The VWP is not only a prime example of how eye tracking technology can be used to get insights into cognitive processes. It also serves as an excellent demonstration of a paradigm that can easily be implemented using the ASP. Manually creating the stimuli of a VWP, considering all possible experimental conditions, can be a tedious and time-consuming process as hundreds of stimuli might need to be created. Designing the experiment in a spreadsheet containing all the information that Tobii Pro Lab will refer to enables complex designs with many multi-image stimuli, such as the VWP, and gives researchers better control over the workflow, saving valuable time and reducing the risk of design mistakes.

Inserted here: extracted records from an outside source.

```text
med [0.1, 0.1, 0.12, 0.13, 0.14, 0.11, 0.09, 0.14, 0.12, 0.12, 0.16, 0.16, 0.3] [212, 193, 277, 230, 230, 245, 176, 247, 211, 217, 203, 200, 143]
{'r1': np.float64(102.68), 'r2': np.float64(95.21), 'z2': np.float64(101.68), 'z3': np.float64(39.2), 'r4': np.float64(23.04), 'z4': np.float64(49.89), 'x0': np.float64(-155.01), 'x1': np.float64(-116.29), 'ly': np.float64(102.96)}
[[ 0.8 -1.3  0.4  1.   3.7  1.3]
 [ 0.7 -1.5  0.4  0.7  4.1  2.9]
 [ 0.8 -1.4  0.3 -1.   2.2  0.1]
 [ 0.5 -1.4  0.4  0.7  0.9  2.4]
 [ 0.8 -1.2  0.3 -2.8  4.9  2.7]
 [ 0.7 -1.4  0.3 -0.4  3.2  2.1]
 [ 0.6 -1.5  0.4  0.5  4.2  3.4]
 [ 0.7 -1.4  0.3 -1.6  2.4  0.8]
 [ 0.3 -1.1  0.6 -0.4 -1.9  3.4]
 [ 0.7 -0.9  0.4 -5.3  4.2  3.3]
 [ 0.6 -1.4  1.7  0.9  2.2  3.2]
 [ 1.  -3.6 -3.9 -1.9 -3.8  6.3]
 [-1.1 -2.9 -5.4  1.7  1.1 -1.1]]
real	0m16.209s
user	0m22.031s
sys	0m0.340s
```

Explore the features in Tobii Pro Lab to design and analyze a visual world paradigm. Watch our demo walkthrough and download the sample project.

Summary

The ASP is a powerful tool for designing and conducting complex, screen-based eye tracking studies, such as the VWP, inter-modal preferential looking and PL studies. Setting up experiments in a spreadsheet format makes it possible to conduct experiments with many stimuli or even create multi-image stimuli. The ASP currently supports image and audio files, but more will be added in the future. Together with the infant calibration routine in Tobii Pro Lab, the ASP is an ideal tool for infant research in cognitive psychology and linguistics. You can learn more about the ASP in our Tobii Academy module and check out the demo projects on PF and VWP.

Cited publications

Altmann, G. T. M., & Kamide, Y. (1999). Incremental interpretation at verbs: Restricting the domain of subsequent reference. Cognition, 73, 247-264.

Cooper, R.M. (1974). The control of eye fixation by the meaning of spoken language: A new methodology for the real-time investigation of speech perception, memory, and language processing. Cognitive Psychology, 6, 84-107.

Fernald, A., Pinto, J.P., Swingley, D., Weinberg, A., & McRoberts, G.W. (1998). Rapid gains in speed of verbal processing by infants in the 2nd year. Psychological Science, 9(3), 228-231.

Salverda, A.P., Tanenhaus, M.K. (2017). The visual world paradigm. Research Methods in Psycholinguistics and the Neurobiology of Language: A Practical Guide, 9, 89-110.

Tanenhaus, M. K., Spivey-Knowlton, M. J., Eberhard, K. M., & Sedivy, J. C. (1995). Integration of visual and linguistic information in spoken language comprehension. Science, 268(5217), 1632-1634.

Quinn, P. C., & Eimas, P. D. (1996). Perceptual cues that permit categorical differentiation of animal species by infants. Journal of Experimental Child Psychology, 63(2), 189-211.